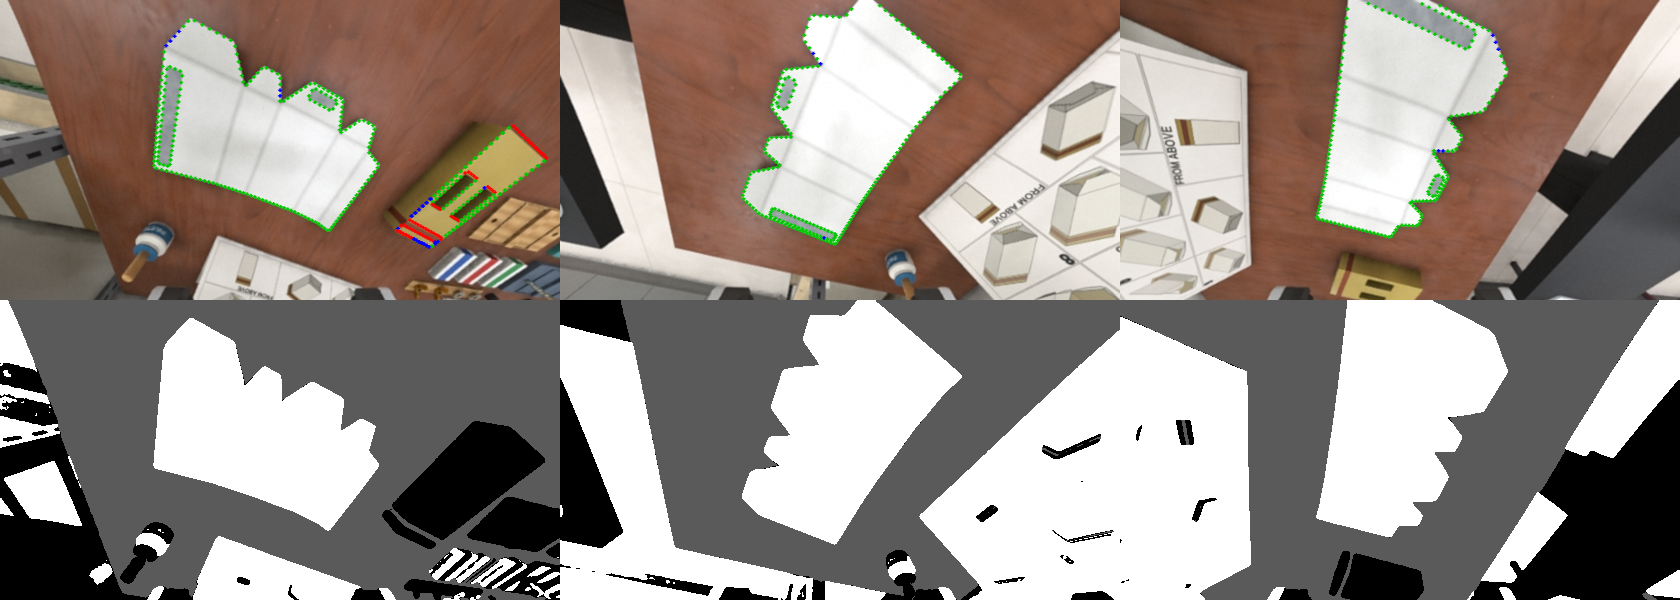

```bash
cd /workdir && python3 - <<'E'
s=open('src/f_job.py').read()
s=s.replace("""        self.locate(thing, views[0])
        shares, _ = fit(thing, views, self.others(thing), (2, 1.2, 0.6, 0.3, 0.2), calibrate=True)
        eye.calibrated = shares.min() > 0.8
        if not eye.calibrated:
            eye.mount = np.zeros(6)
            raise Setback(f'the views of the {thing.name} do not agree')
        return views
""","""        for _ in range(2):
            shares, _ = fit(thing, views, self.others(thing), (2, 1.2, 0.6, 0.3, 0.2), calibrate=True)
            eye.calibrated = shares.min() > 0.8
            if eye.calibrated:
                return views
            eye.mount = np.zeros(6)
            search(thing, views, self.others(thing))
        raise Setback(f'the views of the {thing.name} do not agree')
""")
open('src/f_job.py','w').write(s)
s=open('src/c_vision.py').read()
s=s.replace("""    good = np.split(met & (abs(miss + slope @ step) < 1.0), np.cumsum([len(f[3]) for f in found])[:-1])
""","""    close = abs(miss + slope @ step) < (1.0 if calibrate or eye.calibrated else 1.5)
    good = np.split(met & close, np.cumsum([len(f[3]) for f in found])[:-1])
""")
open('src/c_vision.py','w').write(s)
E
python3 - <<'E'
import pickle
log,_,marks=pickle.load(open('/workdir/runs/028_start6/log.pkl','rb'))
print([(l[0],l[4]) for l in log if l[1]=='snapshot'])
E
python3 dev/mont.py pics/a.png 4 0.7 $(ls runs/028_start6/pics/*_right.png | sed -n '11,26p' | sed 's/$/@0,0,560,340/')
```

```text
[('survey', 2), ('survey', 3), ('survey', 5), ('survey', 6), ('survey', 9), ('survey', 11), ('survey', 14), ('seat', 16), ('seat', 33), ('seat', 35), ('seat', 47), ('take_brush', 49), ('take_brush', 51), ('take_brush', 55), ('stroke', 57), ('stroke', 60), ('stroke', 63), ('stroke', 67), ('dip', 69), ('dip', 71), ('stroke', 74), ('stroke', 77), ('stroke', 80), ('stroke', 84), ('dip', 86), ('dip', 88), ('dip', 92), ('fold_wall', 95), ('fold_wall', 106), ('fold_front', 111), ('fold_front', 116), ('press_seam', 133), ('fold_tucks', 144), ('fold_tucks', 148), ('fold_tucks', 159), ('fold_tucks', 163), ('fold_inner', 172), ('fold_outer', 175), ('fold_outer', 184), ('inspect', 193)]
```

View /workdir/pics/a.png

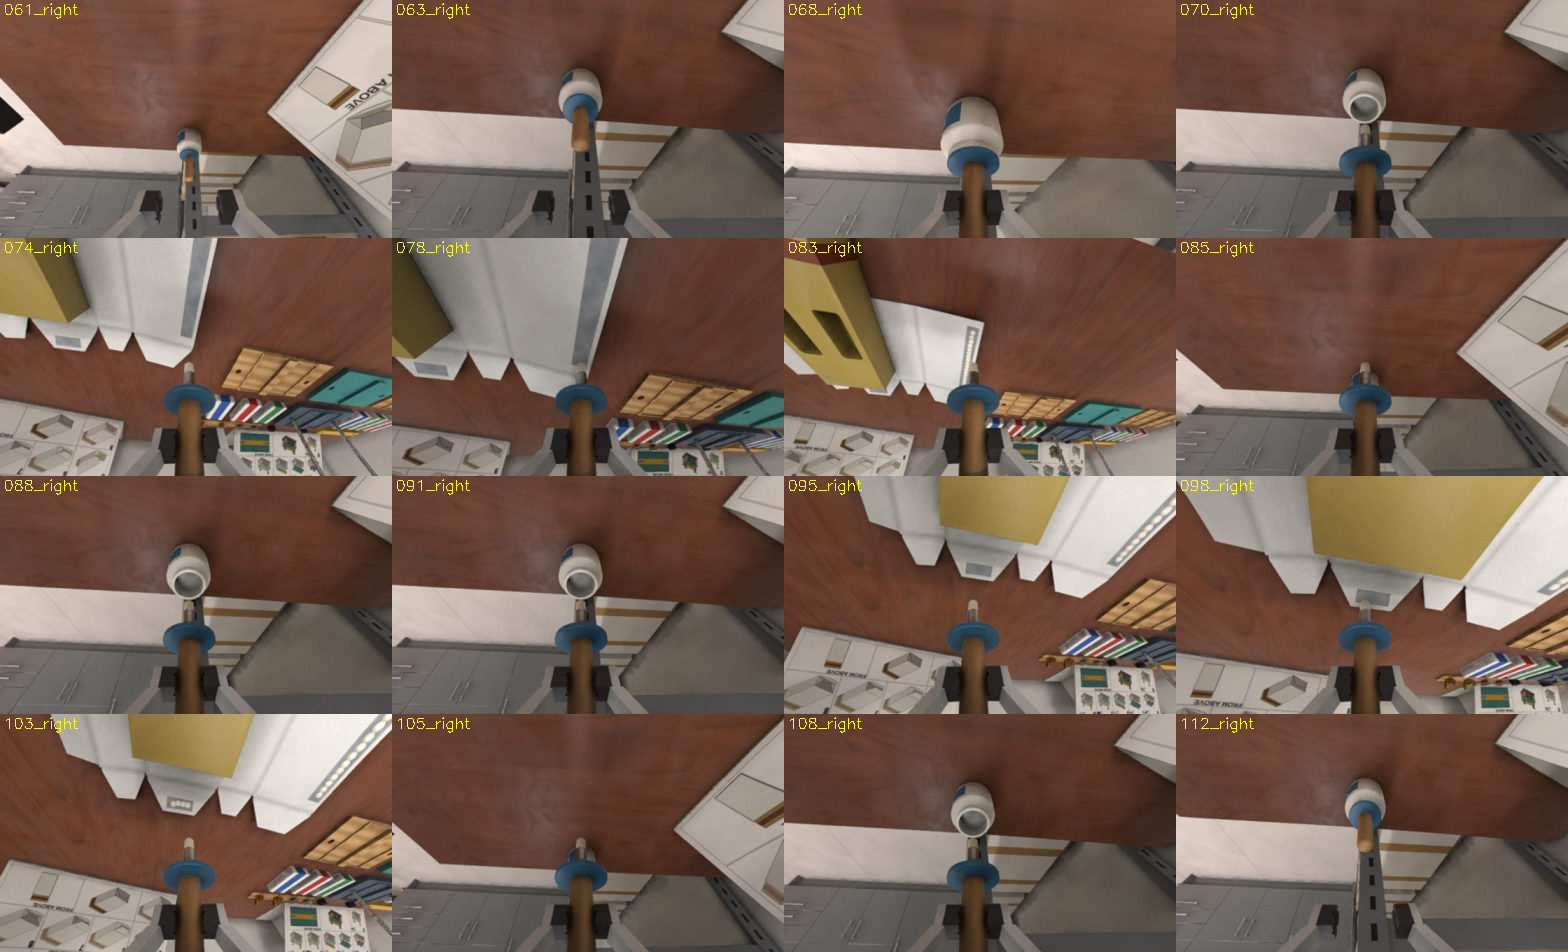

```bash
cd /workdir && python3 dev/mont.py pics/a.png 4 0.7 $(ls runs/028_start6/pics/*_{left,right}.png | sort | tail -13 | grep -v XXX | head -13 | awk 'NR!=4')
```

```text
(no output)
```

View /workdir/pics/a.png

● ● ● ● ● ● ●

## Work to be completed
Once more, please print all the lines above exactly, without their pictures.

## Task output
```bash
cd /workdir && python3 - <<'E'
s=open('src/f_job.py').read()
s=s.replace("""        self.locate(thing, views[0])
        shares, _ = fit(thing, views, self.others(thing), (2, 1.2, 0.6, 0.3, 0.2), calibrate=True)
        eye.calibrated = shares.min() > 0.8
        if not eye.calibrated:
            eye.mount = np.zeros(6)
            raise Setback(f'the views of the {thing.name} do not agree')
        return views
""","""        for _ in range(2):
            shares, _ = fit(thing, views, self.others(thing), (2, 1.2, 0.6, 0.3, 0.2), calibrate=True)
            eye.calibrated = shares.min() > 0.8
            if eye.calibrated:
                return views
            eye.mount = np.zeros(6)
            search(thing, views, self.others(thing))
        raise Setback(f'the views of the {thing.name} do not agree')
""")
open('src/f_job.py','w').write(s)
s=open('src/c_vision.py').read()
s=s.replace("""    good = np.split(met & (abs(miss + slope @ step) < 1.0), np.cumsum([len(f[3]) for f in found])[:-1])
""","""    close = abs(miss + slope @ step) < (1.0 if calibrate or eye.calibrated else 1.5)
    good = np.split(met & close, np.cumsum([len(f[3]) for f in found])[:-1])
""")
open('src/c_vision.py','w').write(s)
E
python3 - <<'E'
import pickle
log,_,marks=pickle.load(open('/workdir/runs/028_start6/log.pkl','rb'))
print([(l[0],l[4]) for l in log if l[1]=='snapshot'])
E
python3 dev/mont.py pics/a.png 4 0.7 $(ls runs/028_start6/pics/*_right.png | sed -n '11,26p' | sed 's/$/@0,0,560,340/')
```

```text
[('survey', 2), ('survey', 3), ('survey', 5), ('survey', 6), ('survey', 9), ('survey', 11), ('survey', 14), ('seat', 16), ('seat', 33), ('seat', 35), ('seat', 47), ('take_brush', 49), ('take_brush', 51), ('take_brush', 55), ('stroke', 57), ('stroke', 60), ('stroke', 63), ('stroke', 67), ('dip', 69), ('dip', 71), ('stroke', 74), ('stroke', 77), ('stroke', 80), ('stroke', 84), ('dip', 86), ('dip', 88), ('dip', 92), ('fold_wall', 95), ('fold_wall', 106), ('fold_front', 111), ('fold_front', 116), ('press_seam', 133), ('fold_tucks', 144), ('fold_tucks', 148), ('fold_tucks', 159), ('fold_tucks', 163), ('fold_inner', 172), ('fold_outer', 175), ('fold_outer', 184), ('inspect', 193)]
```

View /workdir/pics/a.png


```bash
cd /workdir && python3 dev/mont.py pics/a.png 4 0.7 $(ls runs/028_start6/pics/*_{left,right}.png | sort | tail -13 | grep -v XXX | head -13 | awk 'NR!=4')
```

```text
(no output)
```

View /workdir/pics/a.png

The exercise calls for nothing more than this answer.